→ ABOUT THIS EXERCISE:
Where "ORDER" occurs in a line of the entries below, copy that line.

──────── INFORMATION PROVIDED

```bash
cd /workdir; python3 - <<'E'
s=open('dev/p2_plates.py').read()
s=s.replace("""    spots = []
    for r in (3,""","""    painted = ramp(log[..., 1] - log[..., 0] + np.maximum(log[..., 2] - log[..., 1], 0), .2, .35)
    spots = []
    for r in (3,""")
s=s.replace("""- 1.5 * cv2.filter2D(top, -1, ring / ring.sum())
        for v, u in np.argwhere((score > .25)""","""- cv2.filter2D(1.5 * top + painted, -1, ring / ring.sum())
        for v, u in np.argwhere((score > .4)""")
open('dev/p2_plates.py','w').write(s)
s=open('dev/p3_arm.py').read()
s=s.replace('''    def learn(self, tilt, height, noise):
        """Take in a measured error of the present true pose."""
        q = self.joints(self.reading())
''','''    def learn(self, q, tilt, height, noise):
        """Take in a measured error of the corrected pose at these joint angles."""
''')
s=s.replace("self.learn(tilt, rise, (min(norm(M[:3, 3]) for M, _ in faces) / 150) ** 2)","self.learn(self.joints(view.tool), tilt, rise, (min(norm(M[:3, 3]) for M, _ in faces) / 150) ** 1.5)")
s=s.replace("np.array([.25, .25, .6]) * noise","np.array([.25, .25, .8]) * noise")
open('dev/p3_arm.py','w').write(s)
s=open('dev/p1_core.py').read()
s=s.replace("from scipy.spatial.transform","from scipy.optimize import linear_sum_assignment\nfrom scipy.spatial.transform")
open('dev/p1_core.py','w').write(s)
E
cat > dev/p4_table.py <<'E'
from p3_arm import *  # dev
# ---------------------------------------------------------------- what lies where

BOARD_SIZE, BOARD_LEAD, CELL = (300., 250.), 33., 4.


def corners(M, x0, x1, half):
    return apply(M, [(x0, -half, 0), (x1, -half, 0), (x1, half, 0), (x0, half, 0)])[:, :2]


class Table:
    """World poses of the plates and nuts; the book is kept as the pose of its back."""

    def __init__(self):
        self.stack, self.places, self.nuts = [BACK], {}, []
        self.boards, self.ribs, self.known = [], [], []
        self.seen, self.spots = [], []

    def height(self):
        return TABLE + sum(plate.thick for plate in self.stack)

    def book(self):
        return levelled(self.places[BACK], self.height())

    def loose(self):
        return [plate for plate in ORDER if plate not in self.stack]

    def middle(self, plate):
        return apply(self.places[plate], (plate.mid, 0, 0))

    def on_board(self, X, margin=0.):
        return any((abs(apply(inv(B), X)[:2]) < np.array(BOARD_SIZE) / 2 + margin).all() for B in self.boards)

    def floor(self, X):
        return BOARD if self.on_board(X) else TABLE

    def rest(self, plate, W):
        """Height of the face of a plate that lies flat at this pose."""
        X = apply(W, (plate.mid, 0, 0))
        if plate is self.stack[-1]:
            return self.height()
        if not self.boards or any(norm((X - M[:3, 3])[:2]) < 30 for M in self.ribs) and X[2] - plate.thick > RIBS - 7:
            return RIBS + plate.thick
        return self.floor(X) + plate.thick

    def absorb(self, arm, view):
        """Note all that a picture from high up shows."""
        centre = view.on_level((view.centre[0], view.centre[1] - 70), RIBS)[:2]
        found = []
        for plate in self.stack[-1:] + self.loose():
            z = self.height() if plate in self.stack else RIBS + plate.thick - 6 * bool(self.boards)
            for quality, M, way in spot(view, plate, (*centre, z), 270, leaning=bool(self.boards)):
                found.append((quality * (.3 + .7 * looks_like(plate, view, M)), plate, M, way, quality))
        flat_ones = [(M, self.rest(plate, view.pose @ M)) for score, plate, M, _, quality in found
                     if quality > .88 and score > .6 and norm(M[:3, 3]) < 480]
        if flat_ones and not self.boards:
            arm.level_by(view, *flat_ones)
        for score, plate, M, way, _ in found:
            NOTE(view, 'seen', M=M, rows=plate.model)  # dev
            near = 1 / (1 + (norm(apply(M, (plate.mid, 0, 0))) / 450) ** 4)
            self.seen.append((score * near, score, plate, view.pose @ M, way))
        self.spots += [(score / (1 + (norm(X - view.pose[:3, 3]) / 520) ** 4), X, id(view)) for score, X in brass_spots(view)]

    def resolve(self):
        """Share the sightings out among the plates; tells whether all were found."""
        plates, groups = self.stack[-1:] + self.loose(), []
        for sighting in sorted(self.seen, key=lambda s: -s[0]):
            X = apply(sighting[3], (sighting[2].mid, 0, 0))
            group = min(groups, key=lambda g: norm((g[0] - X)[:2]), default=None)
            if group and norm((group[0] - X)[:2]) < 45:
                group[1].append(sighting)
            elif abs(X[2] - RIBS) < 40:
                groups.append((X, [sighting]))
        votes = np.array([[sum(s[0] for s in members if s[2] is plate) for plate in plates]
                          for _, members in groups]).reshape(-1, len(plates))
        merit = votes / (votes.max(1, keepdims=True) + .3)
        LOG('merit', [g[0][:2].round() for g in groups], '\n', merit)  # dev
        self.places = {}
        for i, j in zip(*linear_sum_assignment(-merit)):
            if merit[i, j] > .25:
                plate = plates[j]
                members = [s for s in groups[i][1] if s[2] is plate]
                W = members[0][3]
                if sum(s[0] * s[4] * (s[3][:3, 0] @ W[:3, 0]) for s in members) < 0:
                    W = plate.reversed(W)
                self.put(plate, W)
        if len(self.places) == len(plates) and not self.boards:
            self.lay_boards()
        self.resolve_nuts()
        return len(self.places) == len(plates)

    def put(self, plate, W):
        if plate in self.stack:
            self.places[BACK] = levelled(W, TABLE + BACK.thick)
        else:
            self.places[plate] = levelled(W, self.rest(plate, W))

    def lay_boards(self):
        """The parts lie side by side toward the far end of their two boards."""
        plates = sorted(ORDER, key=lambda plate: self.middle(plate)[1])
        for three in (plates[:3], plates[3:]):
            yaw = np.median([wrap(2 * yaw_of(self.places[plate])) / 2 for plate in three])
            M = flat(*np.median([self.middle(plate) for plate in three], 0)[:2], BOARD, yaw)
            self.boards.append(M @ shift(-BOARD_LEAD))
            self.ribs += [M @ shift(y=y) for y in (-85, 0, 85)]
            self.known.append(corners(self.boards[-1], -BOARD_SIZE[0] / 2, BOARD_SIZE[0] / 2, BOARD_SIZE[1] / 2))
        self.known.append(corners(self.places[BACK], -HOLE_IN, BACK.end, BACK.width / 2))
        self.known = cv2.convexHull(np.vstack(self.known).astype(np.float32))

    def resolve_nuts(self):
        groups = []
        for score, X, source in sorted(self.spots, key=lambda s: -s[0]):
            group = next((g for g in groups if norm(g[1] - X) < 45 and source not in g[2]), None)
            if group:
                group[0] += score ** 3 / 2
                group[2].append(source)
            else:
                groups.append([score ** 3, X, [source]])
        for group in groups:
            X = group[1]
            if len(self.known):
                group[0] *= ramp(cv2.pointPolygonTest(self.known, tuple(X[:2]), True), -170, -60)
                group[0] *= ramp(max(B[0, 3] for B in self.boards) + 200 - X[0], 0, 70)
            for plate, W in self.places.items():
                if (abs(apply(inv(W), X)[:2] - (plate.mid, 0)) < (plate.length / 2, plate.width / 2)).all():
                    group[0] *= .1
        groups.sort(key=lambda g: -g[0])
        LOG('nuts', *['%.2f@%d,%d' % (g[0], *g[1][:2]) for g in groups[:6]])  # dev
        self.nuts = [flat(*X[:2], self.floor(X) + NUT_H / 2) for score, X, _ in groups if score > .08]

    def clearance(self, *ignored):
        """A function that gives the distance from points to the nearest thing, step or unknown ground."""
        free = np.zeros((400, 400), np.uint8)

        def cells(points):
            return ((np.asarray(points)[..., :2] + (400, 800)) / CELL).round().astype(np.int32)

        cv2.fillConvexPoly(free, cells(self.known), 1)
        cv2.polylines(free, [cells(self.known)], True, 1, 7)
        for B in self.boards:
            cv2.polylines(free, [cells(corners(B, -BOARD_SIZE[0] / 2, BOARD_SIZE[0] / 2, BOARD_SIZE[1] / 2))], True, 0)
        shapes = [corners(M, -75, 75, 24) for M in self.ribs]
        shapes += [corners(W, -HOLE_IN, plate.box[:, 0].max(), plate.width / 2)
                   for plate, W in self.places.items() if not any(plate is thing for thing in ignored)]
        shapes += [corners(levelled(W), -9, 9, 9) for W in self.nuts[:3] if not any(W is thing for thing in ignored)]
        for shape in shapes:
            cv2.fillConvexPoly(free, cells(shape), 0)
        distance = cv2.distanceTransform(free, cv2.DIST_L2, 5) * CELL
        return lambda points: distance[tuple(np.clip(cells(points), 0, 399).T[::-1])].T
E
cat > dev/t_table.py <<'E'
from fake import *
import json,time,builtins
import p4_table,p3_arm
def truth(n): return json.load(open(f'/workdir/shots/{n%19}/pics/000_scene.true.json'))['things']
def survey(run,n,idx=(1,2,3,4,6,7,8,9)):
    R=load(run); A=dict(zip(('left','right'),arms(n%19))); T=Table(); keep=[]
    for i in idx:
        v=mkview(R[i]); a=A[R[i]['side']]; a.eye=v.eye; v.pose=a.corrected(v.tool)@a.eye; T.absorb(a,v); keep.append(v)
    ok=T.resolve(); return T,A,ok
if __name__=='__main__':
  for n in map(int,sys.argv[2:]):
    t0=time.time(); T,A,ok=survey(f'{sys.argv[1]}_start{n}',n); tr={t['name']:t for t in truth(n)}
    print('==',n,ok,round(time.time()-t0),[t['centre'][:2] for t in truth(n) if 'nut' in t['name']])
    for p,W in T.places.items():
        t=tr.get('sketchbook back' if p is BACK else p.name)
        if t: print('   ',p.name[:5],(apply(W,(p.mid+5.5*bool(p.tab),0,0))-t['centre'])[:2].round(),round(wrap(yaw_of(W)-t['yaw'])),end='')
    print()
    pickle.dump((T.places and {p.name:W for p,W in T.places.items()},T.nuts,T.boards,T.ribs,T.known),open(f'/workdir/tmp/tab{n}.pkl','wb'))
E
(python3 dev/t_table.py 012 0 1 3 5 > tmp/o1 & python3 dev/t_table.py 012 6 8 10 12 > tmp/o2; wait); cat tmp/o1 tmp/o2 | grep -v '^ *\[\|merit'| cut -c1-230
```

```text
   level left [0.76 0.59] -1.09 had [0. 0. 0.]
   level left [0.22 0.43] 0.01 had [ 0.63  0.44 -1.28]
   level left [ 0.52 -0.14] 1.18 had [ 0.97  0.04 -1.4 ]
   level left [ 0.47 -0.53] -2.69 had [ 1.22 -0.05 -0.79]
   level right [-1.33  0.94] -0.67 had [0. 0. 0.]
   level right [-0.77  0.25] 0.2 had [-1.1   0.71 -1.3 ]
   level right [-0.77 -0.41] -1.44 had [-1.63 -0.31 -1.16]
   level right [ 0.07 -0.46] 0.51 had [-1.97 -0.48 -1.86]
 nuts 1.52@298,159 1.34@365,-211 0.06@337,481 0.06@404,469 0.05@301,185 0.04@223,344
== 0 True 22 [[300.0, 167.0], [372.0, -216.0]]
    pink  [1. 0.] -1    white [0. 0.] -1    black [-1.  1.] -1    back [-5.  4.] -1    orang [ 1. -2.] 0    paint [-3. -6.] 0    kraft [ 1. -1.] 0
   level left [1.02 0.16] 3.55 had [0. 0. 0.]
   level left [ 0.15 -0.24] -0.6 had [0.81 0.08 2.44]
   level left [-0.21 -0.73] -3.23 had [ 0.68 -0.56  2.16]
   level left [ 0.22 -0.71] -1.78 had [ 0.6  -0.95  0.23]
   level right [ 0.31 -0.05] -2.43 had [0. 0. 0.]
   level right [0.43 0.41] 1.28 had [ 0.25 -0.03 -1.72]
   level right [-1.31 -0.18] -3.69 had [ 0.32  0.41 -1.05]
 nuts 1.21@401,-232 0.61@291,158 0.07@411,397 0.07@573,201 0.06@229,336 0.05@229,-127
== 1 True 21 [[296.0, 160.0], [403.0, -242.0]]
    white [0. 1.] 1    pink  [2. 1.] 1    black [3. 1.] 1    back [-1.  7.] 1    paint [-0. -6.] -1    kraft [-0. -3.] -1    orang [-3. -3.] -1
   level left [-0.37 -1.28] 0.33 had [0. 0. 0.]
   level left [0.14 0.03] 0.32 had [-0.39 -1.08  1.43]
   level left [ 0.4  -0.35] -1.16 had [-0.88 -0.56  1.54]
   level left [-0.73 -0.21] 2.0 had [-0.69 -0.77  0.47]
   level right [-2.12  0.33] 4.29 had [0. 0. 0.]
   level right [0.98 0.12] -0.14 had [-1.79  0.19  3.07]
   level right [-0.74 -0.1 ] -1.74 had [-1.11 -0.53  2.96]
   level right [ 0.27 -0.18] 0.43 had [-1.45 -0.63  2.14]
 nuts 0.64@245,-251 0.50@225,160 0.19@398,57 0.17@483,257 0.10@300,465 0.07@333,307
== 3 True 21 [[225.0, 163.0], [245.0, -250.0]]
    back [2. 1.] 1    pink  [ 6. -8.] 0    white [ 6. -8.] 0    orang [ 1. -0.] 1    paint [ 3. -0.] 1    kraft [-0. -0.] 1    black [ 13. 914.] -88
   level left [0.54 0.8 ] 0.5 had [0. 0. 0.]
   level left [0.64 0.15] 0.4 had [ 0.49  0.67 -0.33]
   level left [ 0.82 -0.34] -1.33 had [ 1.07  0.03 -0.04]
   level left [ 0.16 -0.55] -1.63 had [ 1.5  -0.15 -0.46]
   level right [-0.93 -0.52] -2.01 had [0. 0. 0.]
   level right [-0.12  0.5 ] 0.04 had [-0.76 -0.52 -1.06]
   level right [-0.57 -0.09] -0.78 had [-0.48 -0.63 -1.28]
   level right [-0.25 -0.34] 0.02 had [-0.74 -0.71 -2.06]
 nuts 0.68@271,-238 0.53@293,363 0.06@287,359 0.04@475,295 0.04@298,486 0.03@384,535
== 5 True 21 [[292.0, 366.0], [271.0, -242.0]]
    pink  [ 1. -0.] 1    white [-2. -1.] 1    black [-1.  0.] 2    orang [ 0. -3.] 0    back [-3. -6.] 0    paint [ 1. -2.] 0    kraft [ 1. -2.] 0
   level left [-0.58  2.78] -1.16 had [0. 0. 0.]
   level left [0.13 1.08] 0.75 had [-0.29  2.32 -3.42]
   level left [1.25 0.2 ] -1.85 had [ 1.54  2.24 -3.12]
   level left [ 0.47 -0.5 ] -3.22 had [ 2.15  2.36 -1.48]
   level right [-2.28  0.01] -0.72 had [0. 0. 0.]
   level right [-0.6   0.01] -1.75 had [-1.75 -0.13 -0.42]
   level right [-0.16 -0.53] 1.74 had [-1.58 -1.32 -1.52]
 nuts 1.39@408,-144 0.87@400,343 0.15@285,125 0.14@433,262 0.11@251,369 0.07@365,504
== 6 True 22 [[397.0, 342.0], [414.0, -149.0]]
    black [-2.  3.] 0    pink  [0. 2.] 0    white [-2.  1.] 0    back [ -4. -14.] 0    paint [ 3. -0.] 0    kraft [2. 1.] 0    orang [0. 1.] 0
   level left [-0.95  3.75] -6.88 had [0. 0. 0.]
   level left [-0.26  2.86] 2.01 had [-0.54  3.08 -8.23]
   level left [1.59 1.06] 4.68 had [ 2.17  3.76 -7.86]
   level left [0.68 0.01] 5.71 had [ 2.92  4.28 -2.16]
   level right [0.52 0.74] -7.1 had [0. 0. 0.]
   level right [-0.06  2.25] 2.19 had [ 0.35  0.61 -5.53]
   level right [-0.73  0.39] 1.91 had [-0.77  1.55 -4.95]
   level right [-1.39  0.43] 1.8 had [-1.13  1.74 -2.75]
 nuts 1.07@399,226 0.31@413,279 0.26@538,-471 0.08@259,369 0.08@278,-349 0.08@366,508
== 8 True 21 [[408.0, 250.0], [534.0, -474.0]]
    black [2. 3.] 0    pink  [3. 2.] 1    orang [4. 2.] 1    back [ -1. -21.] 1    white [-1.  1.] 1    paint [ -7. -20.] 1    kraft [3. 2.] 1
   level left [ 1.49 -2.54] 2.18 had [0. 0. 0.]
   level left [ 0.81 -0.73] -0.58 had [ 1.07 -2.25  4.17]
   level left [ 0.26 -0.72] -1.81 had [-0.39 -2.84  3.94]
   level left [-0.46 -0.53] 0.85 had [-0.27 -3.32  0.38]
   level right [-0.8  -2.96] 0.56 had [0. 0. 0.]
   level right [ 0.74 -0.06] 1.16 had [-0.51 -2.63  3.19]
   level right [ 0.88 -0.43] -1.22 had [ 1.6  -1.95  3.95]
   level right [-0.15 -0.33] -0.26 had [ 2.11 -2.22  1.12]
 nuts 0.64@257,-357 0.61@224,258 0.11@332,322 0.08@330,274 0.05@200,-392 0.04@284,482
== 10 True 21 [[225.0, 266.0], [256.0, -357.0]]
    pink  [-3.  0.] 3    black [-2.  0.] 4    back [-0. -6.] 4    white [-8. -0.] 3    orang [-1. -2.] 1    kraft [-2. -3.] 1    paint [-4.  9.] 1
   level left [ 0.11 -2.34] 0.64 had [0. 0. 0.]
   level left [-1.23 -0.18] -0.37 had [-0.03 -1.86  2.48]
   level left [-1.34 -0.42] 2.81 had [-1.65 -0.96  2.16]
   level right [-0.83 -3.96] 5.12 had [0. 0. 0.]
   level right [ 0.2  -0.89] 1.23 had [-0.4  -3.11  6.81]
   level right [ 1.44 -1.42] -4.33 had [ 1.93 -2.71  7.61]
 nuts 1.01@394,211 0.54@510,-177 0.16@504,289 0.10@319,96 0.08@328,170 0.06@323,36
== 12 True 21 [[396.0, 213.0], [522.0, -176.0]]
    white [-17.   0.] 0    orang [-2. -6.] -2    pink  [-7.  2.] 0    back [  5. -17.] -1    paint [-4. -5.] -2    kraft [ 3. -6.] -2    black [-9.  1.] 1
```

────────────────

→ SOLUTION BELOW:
        return [plate for plate in ORDER if plate not in self.stack]
        plates = sorted(ORDER, key=lambda plate: self.middle(plate)[1])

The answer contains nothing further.